Arguing with Digital History / Current Research in Digital History
This week, I focused on two digital history projects and brought up the main question posed by the 2017 White Paper and by Stephen Roberson and Lincoln A. Mullen, what were these two projects trying to argue?
The first project that I analyzed was Scot A. French's Notes on the Future of Virginia: The Jefferson-Short Letters, 1787-1826. I chose to reach this article and learn about this project because my current professor is Dr. French and I thought it would be interesting to learn about some of the previous work he has done. And interesting it was. Dr. French's project frames over 4 decades of letters between Thomas Jefferson and William Short by their ideological positions as well as key events going on while the letters were written to provide important context.
One of the projects interfaces works like a New York subway map. The user is able to select a key term and the interface will morph to show the letters that pertain to the key term selected. Some of the key terms include slave labor, sharecropping, and Indian Camp. Another part of the interface is a map that shows the geographical location of where Short and Jefferson sent and received letters. This is important as Short spent much of his time in France and was writing to Jefferson who was still in Virginia.
Dr. French notes in his paper that his project is in conversation with an expands upon the more traditional research done by Annette Gordon-Reed. Gordon-Reed closely examined Short's 1798 letter in which he argued that keeping 700,000 people in perpetual slavery was much worse for humanity than race-mixing. Dr. French expands on this with his project by allowing users to examine all the letters between Short and Jefferson to find other key issues the two differed one. One of the lasting impressions that I got from the article and what I believe is one of the key "arguments" from the project is showcasing the close-mindedness of Thomas Jefferson. In the letters, Short shows a clear flexibility in his views. For example, his views on post-Revolution slavery went from allowing race-mixing and transforming slaves to free laborers to contemplating a serf style labor system. Jefferson was set on the exportation of freed blacks to countries that were ruled by blacks, and his ideas on that were firm throughout his life.

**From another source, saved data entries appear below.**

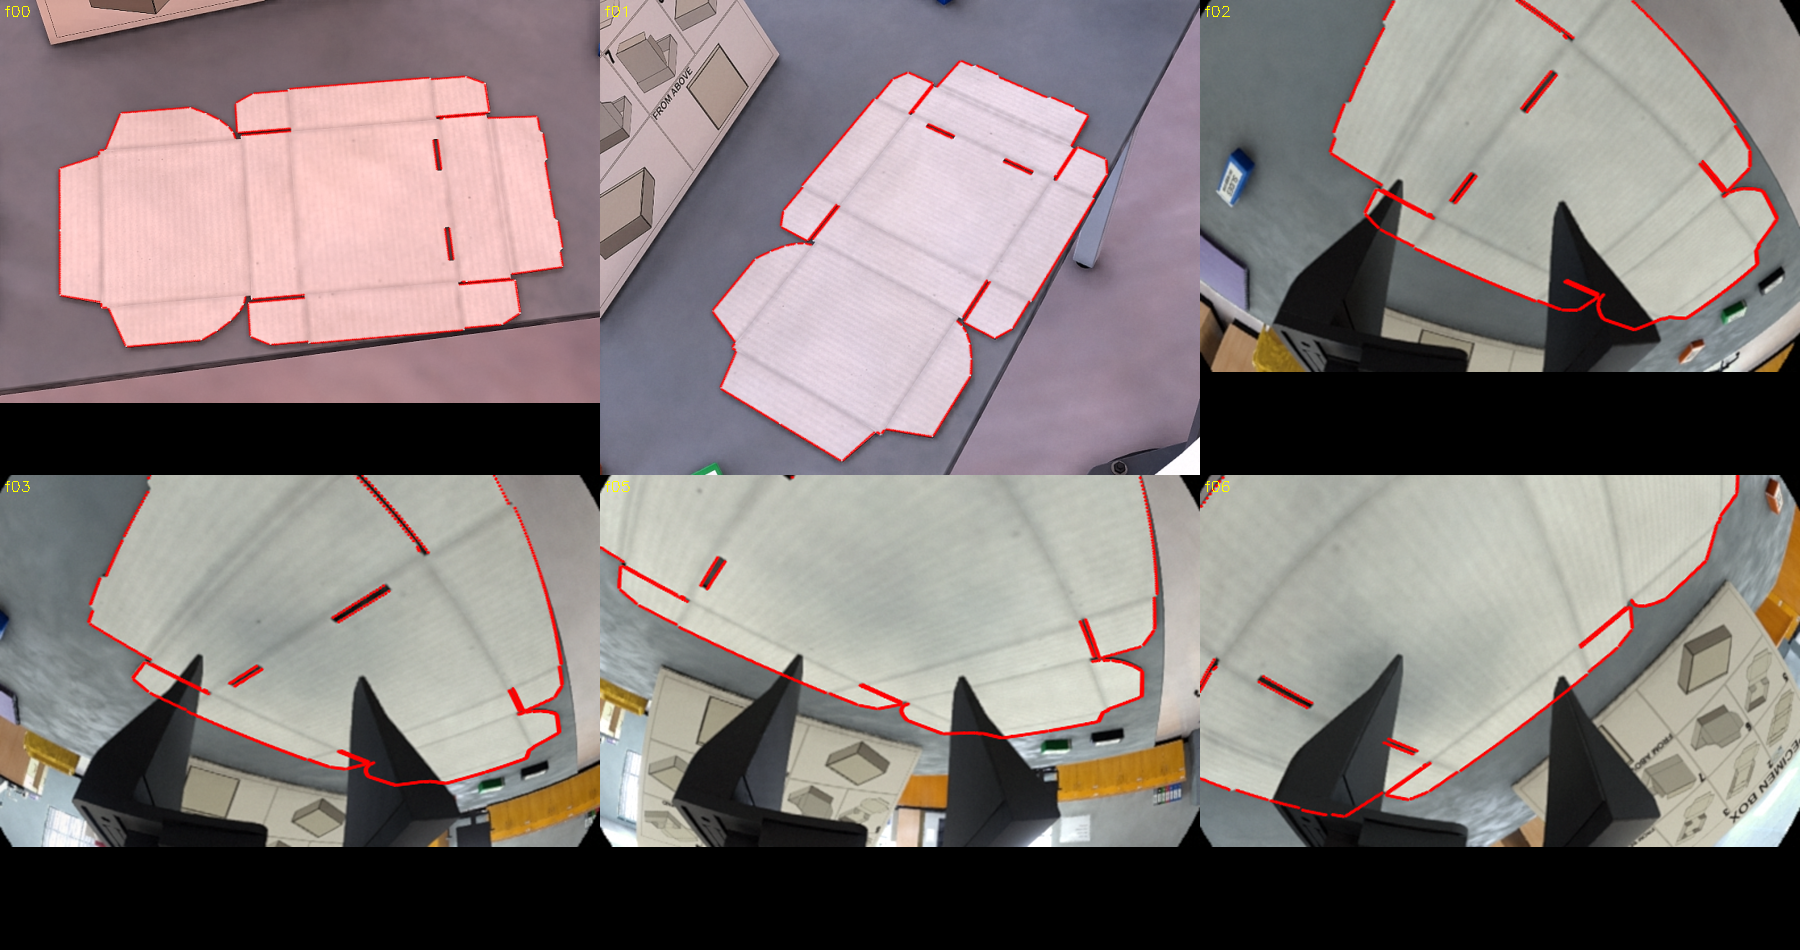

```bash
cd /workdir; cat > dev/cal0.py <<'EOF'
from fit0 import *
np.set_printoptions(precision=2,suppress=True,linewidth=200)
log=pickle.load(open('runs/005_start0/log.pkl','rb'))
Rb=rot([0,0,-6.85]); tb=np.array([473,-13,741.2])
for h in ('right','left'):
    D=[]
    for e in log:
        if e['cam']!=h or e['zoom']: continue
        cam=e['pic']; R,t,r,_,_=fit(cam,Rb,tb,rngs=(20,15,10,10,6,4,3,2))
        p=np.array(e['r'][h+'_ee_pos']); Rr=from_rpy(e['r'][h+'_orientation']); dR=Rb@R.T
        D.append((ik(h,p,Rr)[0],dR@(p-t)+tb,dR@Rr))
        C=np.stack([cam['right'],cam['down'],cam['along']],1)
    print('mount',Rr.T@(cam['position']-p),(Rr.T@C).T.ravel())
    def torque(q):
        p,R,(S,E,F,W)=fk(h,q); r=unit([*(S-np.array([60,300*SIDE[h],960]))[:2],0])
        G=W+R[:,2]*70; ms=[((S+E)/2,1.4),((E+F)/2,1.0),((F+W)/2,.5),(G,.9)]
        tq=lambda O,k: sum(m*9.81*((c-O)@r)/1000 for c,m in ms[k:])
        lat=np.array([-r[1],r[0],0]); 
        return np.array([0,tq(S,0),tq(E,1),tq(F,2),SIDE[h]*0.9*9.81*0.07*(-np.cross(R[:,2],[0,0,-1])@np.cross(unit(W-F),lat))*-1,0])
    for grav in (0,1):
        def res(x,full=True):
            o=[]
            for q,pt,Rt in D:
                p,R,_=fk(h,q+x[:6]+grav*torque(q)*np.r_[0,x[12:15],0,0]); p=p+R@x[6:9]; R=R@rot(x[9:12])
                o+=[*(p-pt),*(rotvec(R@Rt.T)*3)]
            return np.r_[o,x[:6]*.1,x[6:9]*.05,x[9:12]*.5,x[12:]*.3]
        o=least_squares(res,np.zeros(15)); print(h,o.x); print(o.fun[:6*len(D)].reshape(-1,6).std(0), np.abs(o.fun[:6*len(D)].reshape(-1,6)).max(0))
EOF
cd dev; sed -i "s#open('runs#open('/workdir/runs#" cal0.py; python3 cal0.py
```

The other project that I examined was the from the CRDH Article "Networks of Piety and Slavery among Late Eighteenth-Century Rural Maryland Catholics" by Rachel Bohhmann and Suzanna Krivulskaya. In their work, they used Mathew Carey's Catholic Bible which had the names of his supports (which he called subscribers) as the topic of their research. Catholics in America were oddities at this time, and so the authors used whatever data they could find to track these people.
What they found was that many of the subscribers were wealthy and were slave owning. While the authors use maps to show the locations and clusters of Catholics who subscribe, the project's focus turned towards the enslaved. On top of the map they created, the authors also created a chart that divided the total amount of enslaved people in household groups by size.
This project initially got my interest because I enjoy research religious topics, and I was not disappointed. While I believe that there are a few arguments that could be made with the data the authors collected, one stood out. It was that Marylander Jesuit Catholics were dependent on the free labor slaves provided. There were even a sizeable amount of priest and clergy who owned slaves. This shows a clear connection between religion and enslavement by Catholics in Maryland.